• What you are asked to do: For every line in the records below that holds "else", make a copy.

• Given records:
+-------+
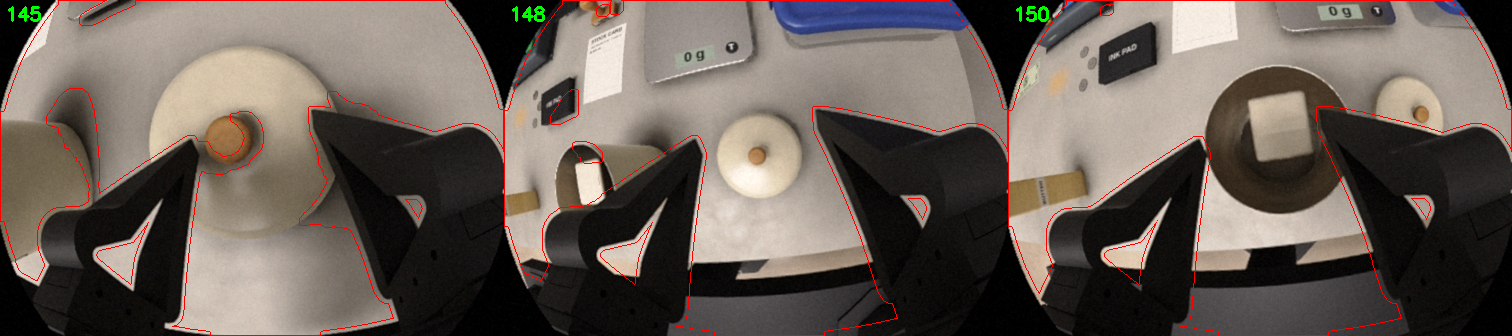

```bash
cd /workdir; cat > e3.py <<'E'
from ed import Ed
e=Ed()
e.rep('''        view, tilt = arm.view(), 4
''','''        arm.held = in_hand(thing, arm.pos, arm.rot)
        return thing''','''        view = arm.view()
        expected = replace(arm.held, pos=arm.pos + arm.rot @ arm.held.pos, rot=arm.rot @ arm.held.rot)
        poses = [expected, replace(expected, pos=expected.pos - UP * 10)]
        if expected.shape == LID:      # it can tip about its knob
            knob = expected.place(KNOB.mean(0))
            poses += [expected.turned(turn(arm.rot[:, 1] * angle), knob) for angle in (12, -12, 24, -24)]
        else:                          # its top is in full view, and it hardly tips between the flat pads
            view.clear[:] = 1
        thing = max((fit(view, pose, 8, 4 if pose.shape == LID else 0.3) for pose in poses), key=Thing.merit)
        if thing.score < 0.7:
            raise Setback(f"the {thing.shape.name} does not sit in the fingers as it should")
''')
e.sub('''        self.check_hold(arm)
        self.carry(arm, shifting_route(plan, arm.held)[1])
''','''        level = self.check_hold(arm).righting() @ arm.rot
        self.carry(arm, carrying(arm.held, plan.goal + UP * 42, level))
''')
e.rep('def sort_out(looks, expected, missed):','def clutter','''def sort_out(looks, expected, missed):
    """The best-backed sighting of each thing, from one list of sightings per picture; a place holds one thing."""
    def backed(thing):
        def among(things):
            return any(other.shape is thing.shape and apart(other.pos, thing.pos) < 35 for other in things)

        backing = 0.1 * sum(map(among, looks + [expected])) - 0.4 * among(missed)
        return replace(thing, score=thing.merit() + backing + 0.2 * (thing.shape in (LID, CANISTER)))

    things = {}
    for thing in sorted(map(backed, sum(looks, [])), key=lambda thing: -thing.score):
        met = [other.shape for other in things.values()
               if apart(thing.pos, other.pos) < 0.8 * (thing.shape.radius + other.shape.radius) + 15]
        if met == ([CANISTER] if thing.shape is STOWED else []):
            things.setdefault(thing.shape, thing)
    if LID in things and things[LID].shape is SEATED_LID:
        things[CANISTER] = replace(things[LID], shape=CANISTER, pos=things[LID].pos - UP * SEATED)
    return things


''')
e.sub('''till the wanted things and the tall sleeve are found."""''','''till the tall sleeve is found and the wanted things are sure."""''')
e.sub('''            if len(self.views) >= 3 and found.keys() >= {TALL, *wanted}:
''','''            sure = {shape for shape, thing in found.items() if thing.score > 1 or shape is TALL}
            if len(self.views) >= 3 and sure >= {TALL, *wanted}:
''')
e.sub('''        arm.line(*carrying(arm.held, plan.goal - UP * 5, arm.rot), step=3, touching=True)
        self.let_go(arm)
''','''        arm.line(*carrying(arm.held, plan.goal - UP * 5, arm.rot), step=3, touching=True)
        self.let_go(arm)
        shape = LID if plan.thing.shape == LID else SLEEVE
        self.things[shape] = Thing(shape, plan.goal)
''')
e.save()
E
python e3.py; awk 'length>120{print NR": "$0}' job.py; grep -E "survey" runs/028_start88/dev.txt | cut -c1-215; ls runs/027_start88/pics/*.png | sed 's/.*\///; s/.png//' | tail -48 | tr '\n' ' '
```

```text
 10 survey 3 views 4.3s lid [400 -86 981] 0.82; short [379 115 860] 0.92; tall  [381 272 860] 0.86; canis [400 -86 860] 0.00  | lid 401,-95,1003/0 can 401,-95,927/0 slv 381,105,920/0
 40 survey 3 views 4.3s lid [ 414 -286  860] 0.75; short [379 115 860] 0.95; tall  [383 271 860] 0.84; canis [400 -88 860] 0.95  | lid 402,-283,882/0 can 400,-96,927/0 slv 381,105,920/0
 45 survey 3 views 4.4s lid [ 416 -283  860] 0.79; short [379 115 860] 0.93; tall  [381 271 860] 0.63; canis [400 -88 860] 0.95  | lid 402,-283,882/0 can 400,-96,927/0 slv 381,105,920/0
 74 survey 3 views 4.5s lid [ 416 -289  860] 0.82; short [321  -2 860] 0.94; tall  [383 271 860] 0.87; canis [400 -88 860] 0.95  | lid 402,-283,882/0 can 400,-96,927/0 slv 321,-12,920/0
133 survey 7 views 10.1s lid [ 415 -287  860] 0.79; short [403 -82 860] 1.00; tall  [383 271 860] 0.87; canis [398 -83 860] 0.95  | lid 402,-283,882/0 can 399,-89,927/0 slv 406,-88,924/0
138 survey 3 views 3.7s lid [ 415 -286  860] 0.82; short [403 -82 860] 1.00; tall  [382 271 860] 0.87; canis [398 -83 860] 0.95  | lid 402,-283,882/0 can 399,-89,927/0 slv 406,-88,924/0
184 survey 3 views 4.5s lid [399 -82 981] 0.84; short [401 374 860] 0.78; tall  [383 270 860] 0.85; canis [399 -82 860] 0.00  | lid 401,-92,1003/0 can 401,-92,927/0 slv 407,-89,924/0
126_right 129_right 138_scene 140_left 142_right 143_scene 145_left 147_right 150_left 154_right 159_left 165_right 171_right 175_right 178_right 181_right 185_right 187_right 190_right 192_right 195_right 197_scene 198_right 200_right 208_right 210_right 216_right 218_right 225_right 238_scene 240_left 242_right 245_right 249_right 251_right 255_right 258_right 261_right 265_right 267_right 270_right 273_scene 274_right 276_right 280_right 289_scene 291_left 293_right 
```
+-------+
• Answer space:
        else:                          # its top is in full view, and it hardly tips between the flat pads
        thing = max((fit(view, pose, 8, 4 if pose.shape == LID else 0.3) for pose in poses), key=Thing.merit)
        if met == ([CANISTER] if thing.shape is STOWED else []):
        shape = LID if plan.thing.shape == LID else SLEEVE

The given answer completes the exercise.